As a couple, your combined retirement assets are not just limited to what you may have accumulated in your current employers’ retirement plans. You also need to consider any older accounts that are still sitting in former employers’ plans, or assets that have been moved to rollover IRAs. After inventorying your various retirement assets, consider some areas where a joint planning effort may help enhance your investment outcome.
Setting a Mutual Goal
Pursuing the goal of retiring together requires a long-term approach. Start by determining how large a combined nest egg you will need. This will depend on how much you have already saved and when you hope to retire, as well as your retirement lifestyle choices — where you plan to live, whether you plan to maintain more than one residence, and what you plan to do with your time. All of these factors will affect your retirement income needs.
Keep in mind that Americans are living longer and that one or both of you could spend 20 or more years in retirement. Also carefully review the potential financial benefits of delaying retirement. Working for an extra few years could enable you to continue making contributions to your IRA or employer-sponsored retirement plan and delay taking withdrawals.
Asset allocation — As with any investment portfolio, your retirement accounts should work in unison to pursue a single accumulation goal. Ask yourselves whether your overall asset allocation is appropriate for your combined objectives and risk tolerance. Are the portfolios adequately diversified? Are they overweighted in any one asset class or individual security? Also, consider how your retirement portfolios complement your other assets, such as taxable investment accounts and real estate.
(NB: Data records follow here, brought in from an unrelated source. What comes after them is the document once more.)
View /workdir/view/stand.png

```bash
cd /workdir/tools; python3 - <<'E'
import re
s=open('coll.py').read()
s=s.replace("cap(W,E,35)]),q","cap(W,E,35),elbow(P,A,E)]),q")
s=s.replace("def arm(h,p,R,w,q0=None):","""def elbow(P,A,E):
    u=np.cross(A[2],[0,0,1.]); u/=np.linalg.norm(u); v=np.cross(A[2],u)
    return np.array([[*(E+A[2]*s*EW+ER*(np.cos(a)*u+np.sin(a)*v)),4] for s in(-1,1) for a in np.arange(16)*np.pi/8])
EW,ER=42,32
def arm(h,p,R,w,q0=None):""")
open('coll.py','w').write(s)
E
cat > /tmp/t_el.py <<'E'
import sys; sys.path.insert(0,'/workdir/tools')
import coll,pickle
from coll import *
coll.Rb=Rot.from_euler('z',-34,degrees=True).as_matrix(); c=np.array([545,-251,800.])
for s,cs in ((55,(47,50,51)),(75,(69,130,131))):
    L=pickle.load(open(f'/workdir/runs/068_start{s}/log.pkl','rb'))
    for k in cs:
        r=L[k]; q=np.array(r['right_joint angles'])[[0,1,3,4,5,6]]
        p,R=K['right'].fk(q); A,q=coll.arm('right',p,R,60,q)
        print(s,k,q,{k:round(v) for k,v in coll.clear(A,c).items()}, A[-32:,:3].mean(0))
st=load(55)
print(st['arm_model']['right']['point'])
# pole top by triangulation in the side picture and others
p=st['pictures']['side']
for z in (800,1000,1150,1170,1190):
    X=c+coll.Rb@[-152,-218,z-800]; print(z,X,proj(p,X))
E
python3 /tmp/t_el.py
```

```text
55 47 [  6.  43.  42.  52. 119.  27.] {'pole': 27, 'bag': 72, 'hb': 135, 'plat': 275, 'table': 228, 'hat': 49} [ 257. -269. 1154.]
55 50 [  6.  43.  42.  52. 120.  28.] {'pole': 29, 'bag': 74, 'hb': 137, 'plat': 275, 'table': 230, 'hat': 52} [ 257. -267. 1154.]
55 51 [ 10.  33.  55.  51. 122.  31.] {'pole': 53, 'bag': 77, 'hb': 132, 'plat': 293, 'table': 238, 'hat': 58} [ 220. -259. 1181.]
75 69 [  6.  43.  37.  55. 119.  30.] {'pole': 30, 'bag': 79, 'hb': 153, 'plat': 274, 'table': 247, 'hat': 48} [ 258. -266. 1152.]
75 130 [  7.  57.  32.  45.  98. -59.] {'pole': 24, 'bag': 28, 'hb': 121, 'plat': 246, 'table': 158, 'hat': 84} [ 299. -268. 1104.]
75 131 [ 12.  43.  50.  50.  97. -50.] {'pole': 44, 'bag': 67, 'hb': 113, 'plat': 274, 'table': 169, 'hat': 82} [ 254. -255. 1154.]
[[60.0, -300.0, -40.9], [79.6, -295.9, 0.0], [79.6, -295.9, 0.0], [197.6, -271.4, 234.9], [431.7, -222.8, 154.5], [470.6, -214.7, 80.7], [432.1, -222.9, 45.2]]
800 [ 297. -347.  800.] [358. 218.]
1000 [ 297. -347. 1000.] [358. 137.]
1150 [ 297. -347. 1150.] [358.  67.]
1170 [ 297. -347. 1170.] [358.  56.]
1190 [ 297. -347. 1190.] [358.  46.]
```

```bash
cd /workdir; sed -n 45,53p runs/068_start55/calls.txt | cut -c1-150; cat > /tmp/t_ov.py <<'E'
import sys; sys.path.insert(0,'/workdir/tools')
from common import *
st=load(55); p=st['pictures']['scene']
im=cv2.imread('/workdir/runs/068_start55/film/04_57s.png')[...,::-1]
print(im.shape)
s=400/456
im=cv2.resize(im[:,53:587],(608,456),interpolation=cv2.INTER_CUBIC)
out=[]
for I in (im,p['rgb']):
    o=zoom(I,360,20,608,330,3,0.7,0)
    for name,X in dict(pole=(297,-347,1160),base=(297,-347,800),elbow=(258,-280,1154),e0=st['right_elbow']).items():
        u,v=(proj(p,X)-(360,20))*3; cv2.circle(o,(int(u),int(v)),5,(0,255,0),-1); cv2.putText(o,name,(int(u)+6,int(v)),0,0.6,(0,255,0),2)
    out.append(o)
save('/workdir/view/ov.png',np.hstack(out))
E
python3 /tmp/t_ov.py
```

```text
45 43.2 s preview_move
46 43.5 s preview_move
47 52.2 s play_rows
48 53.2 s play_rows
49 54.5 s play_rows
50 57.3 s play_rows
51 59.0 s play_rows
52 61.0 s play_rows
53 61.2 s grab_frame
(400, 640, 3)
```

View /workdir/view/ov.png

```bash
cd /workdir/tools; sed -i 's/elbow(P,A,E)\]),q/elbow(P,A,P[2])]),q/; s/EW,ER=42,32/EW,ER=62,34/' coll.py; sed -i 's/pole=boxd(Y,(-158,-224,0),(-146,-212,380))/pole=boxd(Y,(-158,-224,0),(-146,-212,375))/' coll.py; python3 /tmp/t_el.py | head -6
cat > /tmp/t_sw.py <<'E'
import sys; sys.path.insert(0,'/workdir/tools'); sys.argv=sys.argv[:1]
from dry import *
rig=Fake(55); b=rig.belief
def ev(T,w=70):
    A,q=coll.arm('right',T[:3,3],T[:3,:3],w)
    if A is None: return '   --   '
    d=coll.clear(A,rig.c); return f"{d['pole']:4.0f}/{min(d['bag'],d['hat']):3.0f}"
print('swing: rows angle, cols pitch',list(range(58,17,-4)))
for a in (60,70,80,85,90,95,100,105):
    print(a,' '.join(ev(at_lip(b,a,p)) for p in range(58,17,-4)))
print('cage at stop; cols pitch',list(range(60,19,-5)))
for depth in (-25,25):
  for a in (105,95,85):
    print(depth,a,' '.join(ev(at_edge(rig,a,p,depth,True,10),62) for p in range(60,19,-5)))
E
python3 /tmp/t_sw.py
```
For couples in or near retirement, an equally important part of the planning process is determining when and how to withdraw money from retirement accounts. Consider which accounts (i.e., taxable vs. tax-deferred) to tap first. It may be better to liquidate assets in taxable accounts, allowing assets in IRAs and qualified retirement plans to continue growing tax-deferred. Remember, however, that with few exceptions, the IRS requires individuals to begin withdrawing money from tax-deferred accounts no later than age 70½, at which point you may want to rethink your distribution strategy. For instance, might it make sense to convert a traditional IRA to a Roth IRA to avoid taking distributions altogether? Your tax advisor can help you consider the tax consequences of conversion, as well as the potential benefits of a Roth IRA.
These are just a few of the issues dual-earner couples need to consider when managing their individual retirement plan accounts. Since no two couples’ financial situations are alike, the best course of action may be to speak with your financial advisor about devising a coordinated plan for meeting your future financial needs.